Somers, Schwartz, Silver & Schwartz, P.C. by Joseph E. Grinnan and Patrick Burkett, Southfield, for A. L. Damman Co.

Before HOLBROOK, P.J., and MICHAEL J. KELLY and CAVANAGH, JJ.

CAVANAGH, Judge.

Plaintiff appeals as of right from a Wayne Circuit Court order granting defendants' motion for summary disposition pursuant to MCR 2.116(C)(8) and (10) on plaintiff's claim for wrongful death. The circuit court reviewed the documentary evidence and found that defendant A. L. Damman Company owed no duty to protect plaintiff's decedent from the criminal acts of a third party. We affirm.

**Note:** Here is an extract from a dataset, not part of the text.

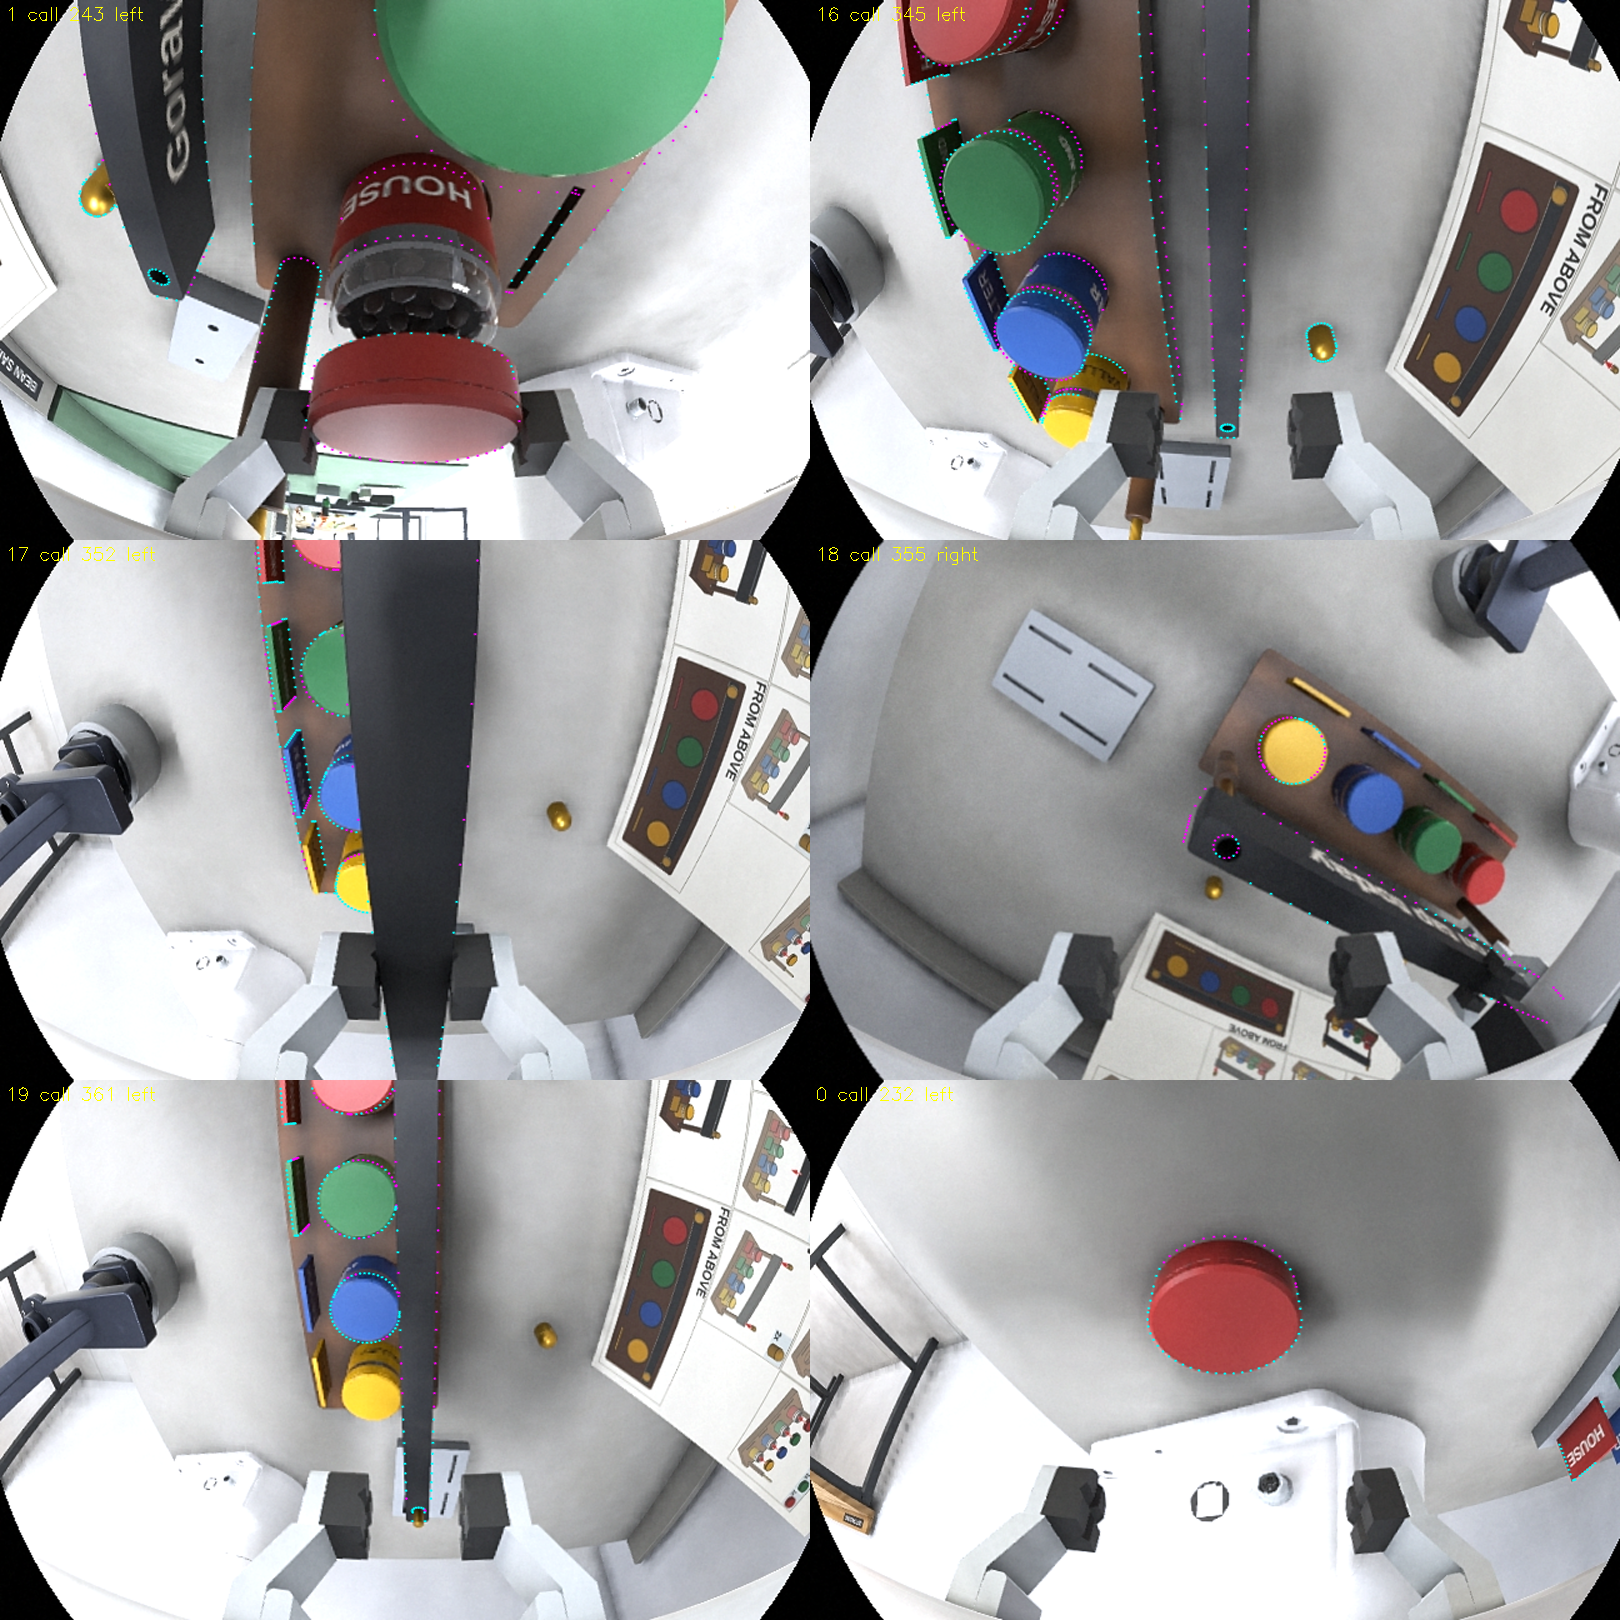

Joseph Tame died on April 5, 1985, at 4:10 p.m., as a result of a shotgun wound inflicted by an unknown assailant in the south parking lot of a Damman Hardware Store in the City of Detroit. Plaintiff George Tame brought this negligence action alleging that Damman, the business invitor, failed to maintain its premises in a safe condition, failed to take reasonable security measures, failed to warn of dangerous conditions existing on the premises and otherwise failed to act in a reasonable and prudent manner. Plaintiff alleged that Guardian Protective Services, Inc., breached its duty to take reasonable precautions to protect the decedent from foreseeable danger and unreasonable risks of harm. Guardian was under contract to provide Damman with one uniformed, unarmed guard outside its premises during business hours. [177 MICHAPP 455] At the time of the assault, a guard was stationed on the premises.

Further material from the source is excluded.